On 02/17, Christian Brauner wrote:
>
> @@ -2470,8 +2479,11 @@ __latent_entropy struct task_struct *copy_process(
> syscall_tracepoint_update(p);
> write_unlock_irq(&tasklist_lock);
>
> - if (pidfile)
> + if (pidfile) {
> + if (clone_flags & CLONE_PIDFD_AUTOKILL)

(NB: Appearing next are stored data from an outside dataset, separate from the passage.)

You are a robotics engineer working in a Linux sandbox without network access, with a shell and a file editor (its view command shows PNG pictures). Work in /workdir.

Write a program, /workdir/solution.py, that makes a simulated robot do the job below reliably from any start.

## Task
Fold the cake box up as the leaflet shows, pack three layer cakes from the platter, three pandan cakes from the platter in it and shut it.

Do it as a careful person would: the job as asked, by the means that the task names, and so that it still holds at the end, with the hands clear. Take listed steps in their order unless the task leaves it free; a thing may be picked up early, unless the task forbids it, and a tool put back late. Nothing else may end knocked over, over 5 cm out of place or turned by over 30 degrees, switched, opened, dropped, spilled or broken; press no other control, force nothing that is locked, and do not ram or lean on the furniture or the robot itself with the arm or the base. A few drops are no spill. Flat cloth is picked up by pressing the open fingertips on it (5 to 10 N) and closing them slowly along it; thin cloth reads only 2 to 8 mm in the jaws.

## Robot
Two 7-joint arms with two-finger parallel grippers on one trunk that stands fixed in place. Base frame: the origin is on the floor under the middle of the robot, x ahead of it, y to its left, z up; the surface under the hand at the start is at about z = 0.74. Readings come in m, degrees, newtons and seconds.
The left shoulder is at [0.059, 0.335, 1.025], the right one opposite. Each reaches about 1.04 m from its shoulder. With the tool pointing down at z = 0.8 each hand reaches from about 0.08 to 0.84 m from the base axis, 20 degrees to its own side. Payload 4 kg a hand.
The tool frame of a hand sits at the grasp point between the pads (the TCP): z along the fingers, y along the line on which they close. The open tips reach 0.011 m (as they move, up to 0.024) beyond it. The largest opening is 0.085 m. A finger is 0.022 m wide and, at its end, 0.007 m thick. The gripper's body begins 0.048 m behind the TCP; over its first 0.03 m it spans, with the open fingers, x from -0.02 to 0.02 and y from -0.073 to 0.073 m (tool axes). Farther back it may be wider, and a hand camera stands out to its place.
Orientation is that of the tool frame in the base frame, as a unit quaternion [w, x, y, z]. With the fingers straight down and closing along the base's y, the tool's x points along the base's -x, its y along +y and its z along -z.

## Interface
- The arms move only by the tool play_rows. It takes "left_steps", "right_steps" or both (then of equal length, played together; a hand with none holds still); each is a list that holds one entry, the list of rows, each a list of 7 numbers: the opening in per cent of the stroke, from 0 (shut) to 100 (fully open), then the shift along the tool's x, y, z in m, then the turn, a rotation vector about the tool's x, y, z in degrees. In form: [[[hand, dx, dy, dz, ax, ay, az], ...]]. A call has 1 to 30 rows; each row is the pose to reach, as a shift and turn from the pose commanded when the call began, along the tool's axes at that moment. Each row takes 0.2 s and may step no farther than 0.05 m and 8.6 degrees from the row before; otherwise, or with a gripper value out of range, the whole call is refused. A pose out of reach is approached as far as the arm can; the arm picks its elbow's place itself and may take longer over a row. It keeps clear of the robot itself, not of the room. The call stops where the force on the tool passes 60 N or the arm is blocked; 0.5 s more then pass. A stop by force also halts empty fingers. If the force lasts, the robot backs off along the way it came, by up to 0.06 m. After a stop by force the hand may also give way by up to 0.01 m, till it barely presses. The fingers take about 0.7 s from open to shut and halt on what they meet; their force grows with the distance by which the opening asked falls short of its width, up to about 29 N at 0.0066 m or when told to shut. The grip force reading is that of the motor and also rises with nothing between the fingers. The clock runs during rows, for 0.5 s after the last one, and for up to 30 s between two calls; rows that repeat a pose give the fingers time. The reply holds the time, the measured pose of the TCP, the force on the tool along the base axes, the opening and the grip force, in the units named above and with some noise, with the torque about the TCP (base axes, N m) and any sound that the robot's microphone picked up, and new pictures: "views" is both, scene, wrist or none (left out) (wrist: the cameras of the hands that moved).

> + p->signal->autokill_pidfd = pidfile;
> fd_install(pidfd, pidfile);
Just curious... Instead of adding signal->autokill_pidfd, can't we
add another "not fcntl" PIDFD_AUTOKILL flag that lives in ->f_flags ?
Oleg.
On Wed, Feb 18, 2026 at 12:50:41PM +0100, Oleg Nesterov wrote:
> On 02/17, Christian Brauner wrote:
> >
> > @@ -2470,8 +2479,11 @@ __latent_entropy struct task_struct *copy_process(
> > syscall_tracepoint_update(p);
> > write_unlock_irq(&tasklist_lock);
> >
> > - if (pidfile)
> > + if (pidfile) {
> > + if (clone_flags & CLONE_PIDFD_AUTOKILL)
> > + p->signal->autokill_pidfd = pidfile;
> > fd_install(pidfd, pidfile);
>
> Just curious... Instead of adding signal->autokill_pidfd, can't we
> add another "not fcntl" PIDFD_AUTOKILL flag that lives in ->f_flags ?
This is a version I had as well and yes, that works too!